Большевики в это время, по нашему мнению, не задумывались о проблемах политического контроля и политического сыска в случае своего прихода к власти. В работе «Государство и революция», написанной В. И. Лениным летом 1917 года и являвшейся квинтэссенцией взглядов вождя большевиков на эту проблему, содержались две основные идеи: необходимость государственной власти — «организованного насилия» для «подавления сопротивления эксплуататоров и для руководства громадной массой населения», «временное использование орудий, средств, приемов государственной власти против эксплуататоров» и одновременно мысль о том, что, поскольку «большинство народа само подавляет своих угнетателей», то «особой силы» для подавления уже не нужно и «народ подавить эксплуататоров может и при очень простой „машине“, почти что без „машины“, без особого аппарата, простой организацией вооруженных масс (курсив В. И. Ленина. — В. И.) (вроде Советов рабочих и солдатских депутатов…)» [120]. Как видим, здесь присутствуют утопические представления о возможности быстрой реализации идей «государства-коммуны». Суровая реальность, превращение большевиков в государственников, стремление удержать захваченную власть требовали от Ленина и его соратников формирования, в частности, специальных структур для проведения политического контроля и политического сыска.

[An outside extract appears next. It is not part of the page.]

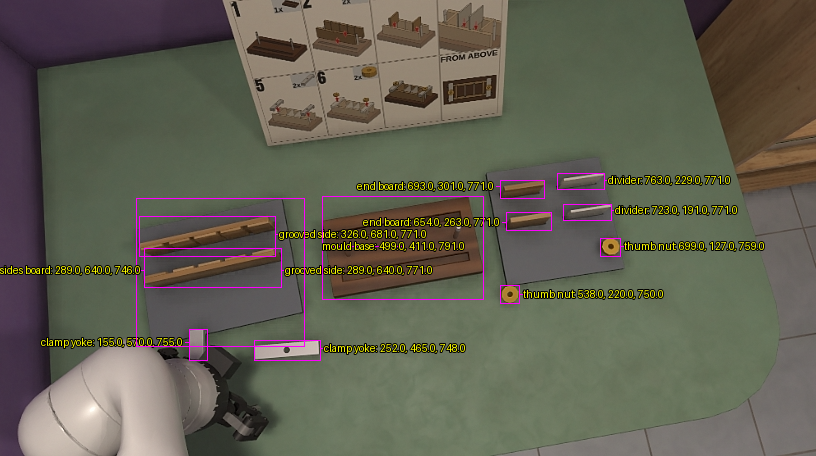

Результатом этого быстро изменившегося подхода стало, в том числе, создание Всероссийской чрезвычайной комиссии по борьбе с контрреволюцией и саботажем (с августа 1918 года название изменилось: «…по борьбе с контрреволюцией, спекуляцией и преступлениями по должности») 7 (20) декабря 1917 года. В начале 1919 года председатель Верховного революционного трибунала ВЦИК Н. В. Крыленко, видный деятель коммунистической партии, говорил: «Мы признаем необходимость правильной постановки политического розыска, т. е. политического сыска и в этом также ничего зазорного не видим» [121]. В условиях Советской России необходимость политического контроля для руководства страны стала особенно ощущаться в условиях все более разгоравшейся Гражданской войны, с лета 1918 года. В это время на территории республики было прекращено издание оппозиционных газет и журналов, в июне — июле 1918 года из состава Советов были в основном исключены представители остававшихся там оппозиционных социалистических партий: меньшевики, правые и левые эсеры и т. д. Росло недовольство значительной части крестьянства, рабочих Москвы, Петрограда и других городов своим экономическим положением. В этой обстановке правящая партия придает все большее значение получению достаточно объективной закрытой информации. Из законодательных документов исчезла формула о «неприкосновенности личности и жилища», обещанная в программе социал-демократов. В Конституции 1918 года говорилось лишь, что, «руководствуясь интересами рабочего класса в целом, Российская Социалистическая Федеративная Советская Республика лишает отдельных лиц и отдельные группы прав, которые используются ими в ущерб интересам социалистической революции» [122].